Waist-Hip Ratio = Waist Measurement in cms/Hip Measurement in cms. For Example = 69/97 = 0.7

A waist-hip ratio of less than 0.9 is healthiest for men. For women, the value should not exceed 0.8.

To get your waist and hip measurements, stand upright and first measure around the navel with a measuring tape after a normal exhalation. Then measure around the broadest part of your hips.

A true picture of your health can only be determined when both these standards are applied. Ignoring one or the other would be unrealistic, because it is now known that you could get a heart attack or stroke even with a normal BMI. And all those damsels out there, it is worth remembering that, down the ages, men have - either consciously or unconsciously - picked women with a Waist-Hip Ratio within the acceptable limit, since it has always been taken as a reliable indictor of good health.
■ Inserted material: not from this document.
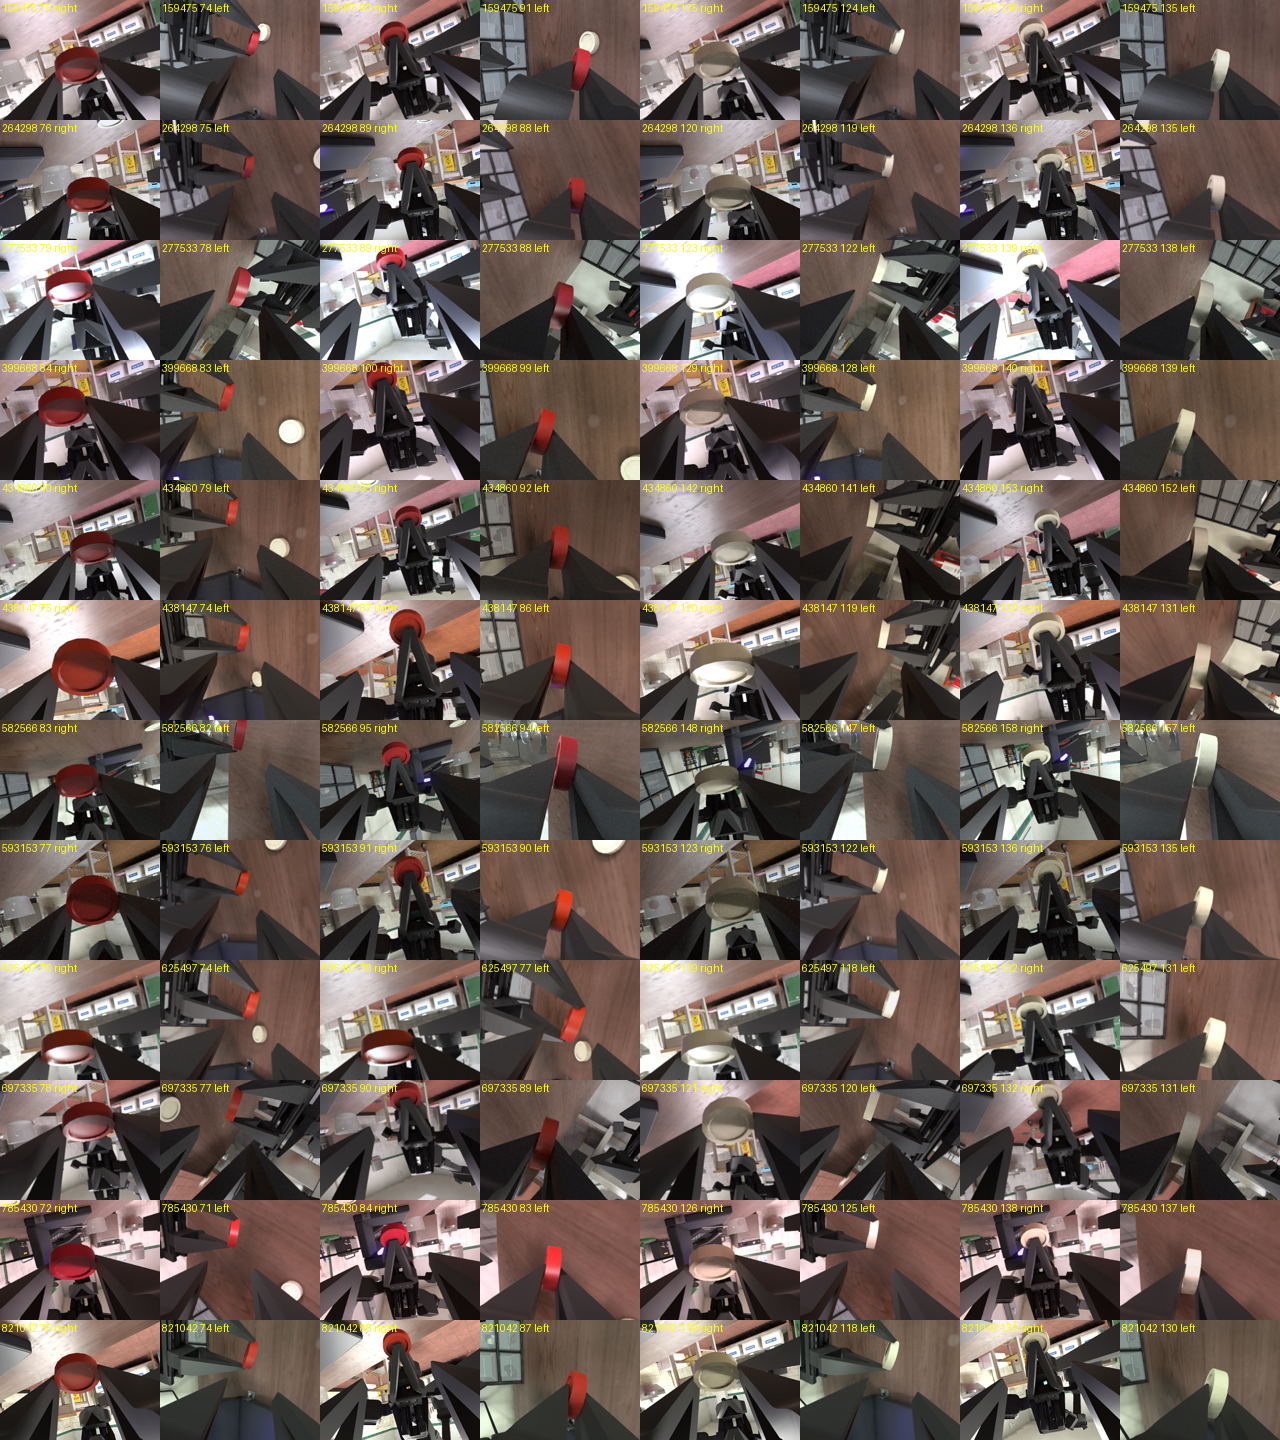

While on this subject, it is important for young girls to know that being extremely skinny and anorexic is unhealthy. In the process of evolving into a woman, female hormones give girls the curves that suggest their readiness for childbearing in the future. So, a degree of plumpness is desirable, and any attempt to alter it unnaturally could be very harmful indeed. Provided, of course, the limits specified by both the BMI and Waist-Hip Ratio are not exceeded.

In this process of staying slim, calories have received undue and irrelevant attention. Counting calories cannot help you lose weight, i.e., no energy is burned in the process. Since calories have to be expended to promote weight loss, it is important to understand what they actually are. Calories are units of heat that give us energy for action which could be voluntary (work and exercise), and involuntary (heartbeat, digestion, excretion and so on).

Calories come from four sources: proteins, carbohydrates, fats and alcohol. For a long time, it was believed that a calorie was a calorie was a calorie. That is, once calories were produced after food had been digested and assimilated, it was assumed it did not matter where they came from. They would be used to drive the many systems in the body or be burnt through deliberate effort, and any excess would be stored as fat.

Today, it is known that the source of the calorie is an important criterion as to how it will be utilised. Accordingly, calories from carbohydrates and proteins (four calories per gram) are most likely to be used for activity. The body takes a slightly lazier attitude to calories from fats (nine calories per gram), tending to store rather than burn them. Lastly, calories from alcohol (seven calories per gram) can be expected to end up around your middle, giving credence to the term "beer belly". Therefore, a low-fat, high-carbohydrate diet with adequate protein is the way to get the calories that are right for you, not by counting them.

And, finally, while counting calories are unlikely to keep you in trim, regular exercise can. Short bursts of intense activity are less beneficial than keeping active all the time. Walk the dog, water plants, handwash clothes. Anything to bring a little more activity into your daily routine that involves more than exercising your index finger to channel-surf. It will not be long before you notice how much happier and healthier you are. Get started today.

The author is a nutritionist and food writer.